Au moment où le Code pénal continue d'être débattu au sein du gouvernement et des institutions concernées, le ministre de la Justice, Abdellatif Ouahbi, s'est prononcé sur les questions qui fâchent. Libertés individuelles, pudeur publique, enrichissement illicite... le ministre a clarifié sa pensée lors d'une récente interview. Détails. Jusqu'à présent, le ministère de la Justice n'a pas encore levé le voile sur la réforme du Code pénal qui continue de susciter le débat au sein du gouvernement. Le ministre de tutelle, Abdellatif Ouahbi, a dit avoir finalisé le texte qui, actuellement, est soumis à l'ensemble des départements ministériels et des institutions concernées. Bien que le flou continue d'entourer la mouture finale de texte très attendu, le ministre a montré le bout du nez, en donnant des indices de ce à quoi ressembleront les nouveaux ajustements de la loi pénale.
Dans une interview accordée à la chaîne « Al Arabia », le ministre, qui se dit libéral et progressiste, s'est épanché au sujet de cette réforme qui suscite l'attention publique tant les sujets mis sur la table sont sensibles.

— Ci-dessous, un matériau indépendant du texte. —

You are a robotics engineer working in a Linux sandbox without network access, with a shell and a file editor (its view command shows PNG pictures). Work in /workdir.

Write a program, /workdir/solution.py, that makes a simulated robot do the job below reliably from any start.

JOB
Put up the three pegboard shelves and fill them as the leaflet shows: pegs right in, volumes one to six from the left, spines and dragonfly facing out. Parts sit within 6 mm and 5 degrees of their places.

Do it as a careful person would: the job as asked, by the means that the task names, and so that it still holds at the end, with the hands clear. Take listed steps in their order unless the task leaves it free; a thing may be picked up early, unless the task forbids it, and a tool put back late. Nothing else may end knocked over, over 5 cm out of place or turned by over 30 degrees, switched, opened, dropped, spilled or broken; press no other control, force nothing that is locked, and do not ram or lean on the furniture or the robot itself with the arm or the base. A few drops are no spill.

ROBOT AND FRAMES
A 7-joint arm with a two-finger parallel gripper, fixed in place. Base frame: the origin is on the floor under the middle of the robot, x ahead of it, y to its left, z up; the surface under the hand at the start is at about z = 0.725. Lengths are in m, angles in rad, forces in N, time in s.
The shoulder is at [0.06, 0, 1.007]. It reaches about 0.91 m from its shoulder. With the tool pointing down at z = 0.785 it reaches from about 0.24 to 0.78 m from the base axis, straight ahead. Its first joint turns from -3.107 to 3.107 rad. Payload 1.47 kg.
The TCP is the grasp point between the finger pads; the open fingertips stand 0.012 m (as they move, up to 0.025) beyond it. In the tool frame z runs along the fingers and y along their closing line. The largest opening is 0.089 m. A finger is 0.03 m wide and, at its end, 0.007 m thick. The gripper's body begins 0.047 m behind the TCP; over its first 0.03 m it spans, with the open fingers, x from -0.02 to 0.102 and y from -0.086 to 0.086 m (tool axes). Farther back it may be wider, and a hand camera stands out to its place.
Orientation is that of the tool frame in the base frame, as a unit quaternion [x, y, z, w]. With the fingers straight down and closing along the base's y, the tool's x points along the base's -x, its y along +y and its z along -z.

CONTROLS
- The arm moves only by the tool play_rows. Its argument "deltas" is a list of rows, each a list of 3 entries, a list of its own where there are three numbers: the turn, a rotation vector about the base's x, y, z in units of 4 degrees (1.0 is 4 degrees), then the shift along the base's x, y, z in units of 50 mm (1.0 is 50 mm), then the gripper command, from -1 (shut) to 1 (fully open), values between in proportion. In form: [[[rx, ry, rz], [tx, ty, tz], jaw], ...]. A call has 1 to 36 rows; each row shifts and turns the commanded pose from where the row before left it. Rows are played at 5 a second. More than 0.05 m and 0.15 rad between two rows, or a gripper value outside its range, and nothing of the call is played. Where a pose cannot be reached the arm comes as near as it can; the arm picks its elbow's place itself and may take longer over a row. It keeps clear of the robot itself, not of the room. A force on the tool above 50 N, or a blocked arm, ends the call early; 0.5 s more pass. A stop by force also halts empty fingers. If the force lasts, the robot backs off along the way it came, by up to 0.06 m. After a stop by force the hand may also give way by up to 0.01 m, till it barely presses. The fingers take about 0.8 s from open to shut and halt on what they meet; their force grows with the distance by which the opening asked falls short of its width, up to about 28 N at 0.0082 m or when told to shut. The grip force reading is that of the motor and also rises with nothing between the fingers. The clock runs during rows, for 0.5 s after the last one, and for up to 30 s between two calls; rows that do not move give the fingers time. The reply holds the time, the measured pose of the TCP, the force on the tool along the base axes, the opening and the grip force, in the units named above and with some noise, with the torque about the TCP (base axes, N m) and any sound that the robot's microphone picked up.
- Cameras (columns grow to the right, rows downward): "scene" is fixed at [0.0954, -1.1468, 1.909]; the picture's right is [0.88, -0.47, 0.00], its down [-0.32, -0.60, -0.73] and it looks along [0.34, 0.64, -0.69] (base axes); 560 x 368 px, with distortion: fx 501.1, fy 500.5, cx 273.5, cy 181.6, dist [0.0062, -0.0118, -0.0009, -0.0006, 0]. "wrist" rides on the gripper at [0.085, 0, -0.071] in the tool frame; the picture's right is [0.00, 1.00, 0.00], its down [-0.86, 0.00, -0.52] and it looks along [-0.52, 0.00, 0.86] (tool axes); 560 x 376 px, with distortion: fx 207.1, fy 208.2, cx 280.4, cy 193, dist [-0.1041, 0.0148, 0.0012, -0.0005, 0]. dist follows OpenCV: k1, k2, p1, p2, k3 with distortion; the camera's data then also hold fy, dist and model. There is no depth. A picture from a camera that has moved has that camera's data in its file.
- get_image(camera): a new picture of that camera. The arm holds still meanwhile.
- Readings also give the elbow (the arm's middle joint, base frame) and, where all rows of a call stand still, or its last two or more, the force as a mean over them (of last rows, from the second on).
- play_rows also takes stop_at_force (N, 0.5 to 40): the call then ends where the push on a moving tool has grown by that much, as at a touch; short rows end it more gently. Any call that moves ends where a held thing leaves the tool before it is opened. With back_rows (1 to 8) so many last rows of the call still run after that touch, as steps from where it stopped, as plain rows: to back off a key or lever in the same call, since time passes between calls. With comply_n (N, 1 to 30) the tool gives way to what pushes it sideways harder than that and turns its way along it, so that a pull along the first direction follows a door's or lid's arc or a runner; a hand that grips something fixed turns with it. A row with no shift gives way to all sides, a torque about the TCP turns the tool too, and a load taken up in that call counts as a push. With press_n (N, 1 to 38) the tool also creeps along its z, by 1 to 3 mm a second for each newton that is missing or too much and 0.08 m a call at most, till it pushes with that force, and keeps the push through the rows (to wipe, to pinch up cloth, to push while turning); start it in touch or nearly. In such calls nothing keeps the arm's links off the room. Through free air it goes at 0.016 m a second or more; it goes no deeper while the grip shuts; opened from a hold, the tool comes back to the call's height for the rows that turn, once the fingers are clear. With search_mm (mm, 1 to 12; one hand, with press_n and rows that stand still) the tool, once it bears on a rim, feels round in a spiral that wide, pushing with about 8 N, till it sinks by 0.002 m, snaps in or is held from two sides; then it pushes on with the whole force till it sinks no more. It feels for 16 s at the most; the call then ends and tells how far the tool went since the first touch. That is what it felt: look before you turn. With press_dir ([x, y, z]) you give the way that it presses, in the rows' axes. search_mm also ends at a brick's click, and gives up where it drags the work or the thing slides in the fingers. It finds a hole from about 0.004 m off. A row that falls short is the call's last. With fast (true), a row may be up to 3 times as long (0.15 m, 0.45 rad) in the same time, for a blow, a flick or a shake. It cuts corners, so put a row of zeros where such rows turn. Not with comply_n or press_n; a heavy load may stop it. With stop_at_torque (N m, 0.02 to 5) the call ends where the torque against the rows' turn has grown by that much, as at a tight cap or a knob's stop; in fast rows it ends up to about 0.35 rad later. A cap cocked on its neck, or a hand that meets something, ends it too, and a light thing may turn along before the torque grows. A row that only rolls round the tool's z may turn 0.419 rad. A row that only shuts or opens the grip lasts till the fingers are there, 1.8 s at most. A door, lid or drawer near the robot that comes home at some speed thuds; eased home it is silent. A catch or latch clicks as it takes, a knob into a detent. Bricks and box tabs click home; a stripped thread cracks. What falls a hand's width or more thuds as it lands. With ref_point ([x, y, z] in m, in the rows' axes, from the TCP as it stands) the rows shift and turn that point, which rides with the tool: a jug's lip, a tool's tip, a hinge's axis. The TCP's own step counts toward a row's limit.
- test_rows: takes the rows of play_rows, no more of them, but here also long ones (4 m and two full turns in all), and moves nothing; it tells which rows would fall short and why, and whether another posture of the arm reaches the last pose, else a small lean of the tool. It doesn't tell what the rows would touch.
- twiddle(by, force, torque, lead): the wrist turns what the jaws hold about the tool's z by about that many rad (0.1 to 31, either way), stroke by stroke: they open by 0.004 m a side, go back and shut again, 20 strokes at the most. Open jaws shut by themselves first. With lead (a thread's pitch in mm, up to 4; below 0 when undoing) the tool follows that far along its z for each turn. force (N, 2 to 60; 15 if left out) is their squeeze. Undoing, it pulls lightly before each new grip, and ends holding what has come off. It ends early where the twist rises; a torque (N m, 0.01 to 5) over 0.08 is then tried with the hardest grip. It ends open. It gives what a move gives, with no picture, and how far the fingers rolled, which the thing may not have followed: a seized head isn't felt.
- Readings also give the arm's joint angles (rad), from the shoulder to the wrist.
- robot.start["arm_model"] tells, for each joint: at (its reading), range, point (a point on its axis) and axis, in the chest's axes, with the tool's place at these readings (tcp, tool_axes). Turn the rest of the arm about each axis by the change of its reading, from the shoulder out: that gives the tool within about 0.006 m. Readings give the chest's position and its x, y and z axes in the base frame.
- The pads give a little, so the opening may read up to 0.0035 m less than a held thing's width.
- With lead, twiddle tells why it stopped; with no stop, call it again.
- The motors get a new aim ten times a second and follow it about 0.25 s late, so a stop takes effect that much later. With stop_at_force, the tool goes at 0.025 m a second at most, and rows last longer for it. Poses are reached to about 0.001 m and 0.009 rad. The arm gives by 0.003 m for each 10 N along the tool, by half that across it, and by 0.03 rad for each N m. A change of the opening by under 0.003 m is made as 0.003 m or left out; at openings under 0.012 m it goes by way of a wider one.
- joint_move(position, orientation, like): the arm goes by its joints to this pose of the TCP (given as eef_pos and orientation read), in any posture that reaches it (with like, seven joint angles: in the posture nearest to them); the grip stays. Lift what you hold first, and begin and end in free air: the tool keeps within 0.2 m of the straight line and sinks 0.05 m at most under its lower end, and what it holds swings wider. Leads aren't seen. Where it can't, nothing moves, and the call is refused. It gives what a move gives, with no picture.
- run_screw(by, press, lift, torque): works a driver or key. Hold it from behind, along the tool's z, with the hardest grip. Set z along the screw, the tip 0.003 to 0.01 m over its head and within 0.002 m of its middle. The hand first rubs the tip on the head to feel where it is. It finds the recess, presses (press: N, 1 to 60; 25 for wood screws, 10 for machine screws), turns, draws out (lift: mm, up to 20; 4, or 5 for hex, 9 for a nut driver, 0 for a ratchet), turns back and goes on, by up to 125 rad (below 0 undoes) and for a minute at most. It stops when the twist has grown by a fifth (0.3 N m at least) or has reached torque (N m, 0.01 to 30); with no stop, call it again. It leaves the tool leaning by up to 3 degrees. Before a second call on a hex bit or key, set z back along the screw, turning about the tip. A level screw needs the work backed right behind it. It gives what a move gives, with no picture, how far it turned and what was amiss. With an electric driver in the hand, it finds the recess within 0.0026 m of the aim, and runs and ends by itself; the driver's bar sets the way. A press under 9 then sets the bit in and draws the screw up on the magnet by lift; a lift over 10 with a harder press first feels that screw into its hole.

Concernant l'épineuse question des libertés individuelles et leur place au sein du nouveau corpus pénal, Abdellatif Ouahbi, a fait clairement savoir que quelques actes qui relèvent des libertés des individuelles seront décriminalisés, sans préciser lesquels. C'est cet aspect-là de la réforme qui suscite le plus de débat, et parfois de polémiques. Jusqu'à présent, le débat continue et rien n'indique qu'il y a un consensus entre les partis de la majorité à ce sujet. Dans une interview accordée à nos confrères de Hespress, le ministre de l'Industrie et du Commerce, Ryad Mezzour a suscité plusieurs réactions lorsqu'il a indiqué que la réforme du Code pénal ne doit pas se faire à l'encontre des « constantes de la Nation ».
Libertés individuelles : que faire ?
Le ministre a saisi son passage sur le plateau de la chaîne arabe pour clarifier sa pensée. « Il faut contrôler les libertés individuelles dans l'espace public et non pas dans l'espace privé », a -t-il tranché, sans laisser échapper cette occasion pour adresser une piqûre de rappel à ses opposants conservateurs. « Contrairement à ce que préconisent certains qui veulent entrer au sein des domiciles des gens et violer leur intimité, je suis contre cette façon de voir les choses », a-t-il poursuivi, rappelant, en revanche, qu'il est important de fixer des règles dans l'espace public en ce qui concerne les outrages à la pudeur.
En effet, la réforme du code pénal suscite depuis des années la question des relations extra-conjugales et les rapports librement consentis. Aujourd'hui, le débat est focalisé surtout sur l'article 490 qui sanctionne les relations sexuelles hors mariage.
Au-delà des libertés individuelles, plusieurs actes criminalisés dans le Code pénal actuel devront être supprimés dans la nouvelle loi, a fait savoir le ministre. Il n'en a pas cité d'exemples précis, préférant les dévoiler le moment opportun.
Et l'enrichissement illicite ?
Par ailleurs, la question de l'enrichissement illicite constitue toujours une pomme de discorde. Depuis sa prise de fonction, le ministre de la Justice s'est montré réticent à intégrer cette peine dans le Code pénal sous prétexte qu'elle va à l'encontre des garanties de la protection de la présomption d'innocence. Interrogé sur ce sujet, Ouahbi a expliqué que cette peine est susceptible d'être exploitée pour des règlements de compte et pourrait aboutir à l'emprisonnement de personnes innocentes. « Il faut qu'il y ait des garanties solides pour prouver l'enrichissement illicite. Il est risqué de donner plus de prérogatives aux autorités dans ce domaine parce que cela peut nous conduire vers des abus de la présomption d'innocence que la Constitution garantit pour tous les citoyens », a-t-il plaidé.
Pour rappel, le gouvernement a d'ores et déjà adopté la loi relative aux peines alternatives qui a été élaborée indépendamment de la réforme du Code pénal, même si les ajustements qui ont été introduits seront ensuite réintégrés dans le Code pénal. Le ministère de tutelle, qui est en cours de révision de plusieurs textes judiciaires, tels que la procédure pénale, n'a pas encore défini un calendrier clair concernant l'annonce de ces textes très attendus.